Letters - 28 July 2017

From food for thought to atonement

Food for thought

I was reading the Friend (14 July) over lunch the other day, a bad habit but it gave me much food for thought!

Sometimes we need to stand up and be counted, as James Yeoman said in his letter. At other times we should hold our council, quick to listen but slow to speak, having perhaps looked for that Inner Light in all of us and answered the question ‘who am I?’, as Hilary Peters suggests.

If our faith means anything to us, expressing this, as Ann Lewis does in the ‘Community together’ article about Disley, shows that deeds can do more than words, although listening to Prime Minister’s Questions you often wonder!
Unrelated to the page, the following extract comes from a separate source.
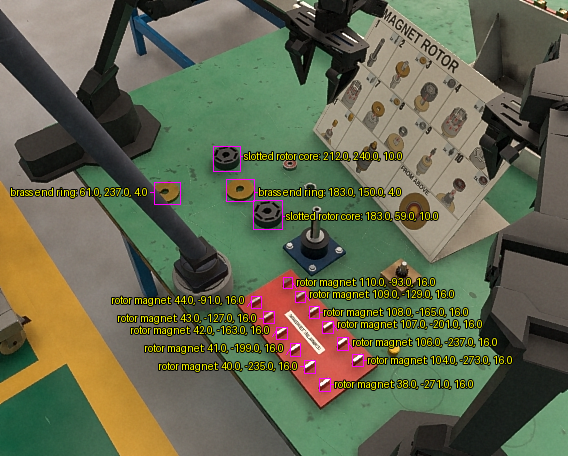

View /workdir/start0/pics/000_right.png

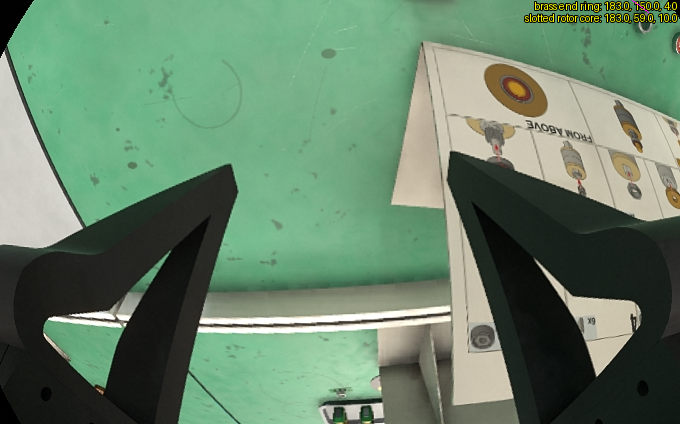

Politics is part of the fabric of our society and the democratic system and, as David Rubinstein says, is about ‘finding the best way to order relations between communities’. Some years ago Kenneth Baker, our local MP as he was then, gave a lecture to a local school and defined politics as ‘the resolution of conflict’. Political parties please note!

As reported on page five, the Treaty on the Prohibition of Nuclear Weapons was adopted on 7 July by 122 countries out of 192 member UN states, with the UK staying away. The treaty is a step in the right direction and in accordance with the Quaker Peace Testimony, but there is still much to be done.

Fred Meynen

What is a Quaker?

I was puzzled by James Yeoman’s view (14 July) that ‘no one – least of all potential new members – can tell what [Quakers] actually believe in’. As a newcomer, when I attended my first Meeting for Worship a few months ago I was given a welcome pack containing several short leaflets, which explained very clearly, directly and simply the essence of Quakers’ shared values and the core of Quaker life.

Their contents – and even more so, my experience of that first Meeting – were a revelation. Coming from a lifetime within the Anglican tradition, the realisation that it is entirely acceptable for me to seek an unmediated experience of God, unhindered by doctrines formulated by others, and then to work out my own understanding of what that experience means for my life and actions, was liberating.

Moving from being asked to ‘believe in’ a set of dogmas recited week by week – an exercise of the head only – to listening and responding to the stirrings of the Spirit in heart, soul and mind, was electrifying.

The unique tradition, the pearl of great price, which Quakers have to offer to others is surely that of silent worship. To quote Quaker faith & practice: ‘In the Religious Society of Friends we commit ourselves not to words but to a way.’ Or to use the words of the psalmist: ‘Be still, and know that I am God.’

If Quakers really need a statement of belief, there are worse starting-points.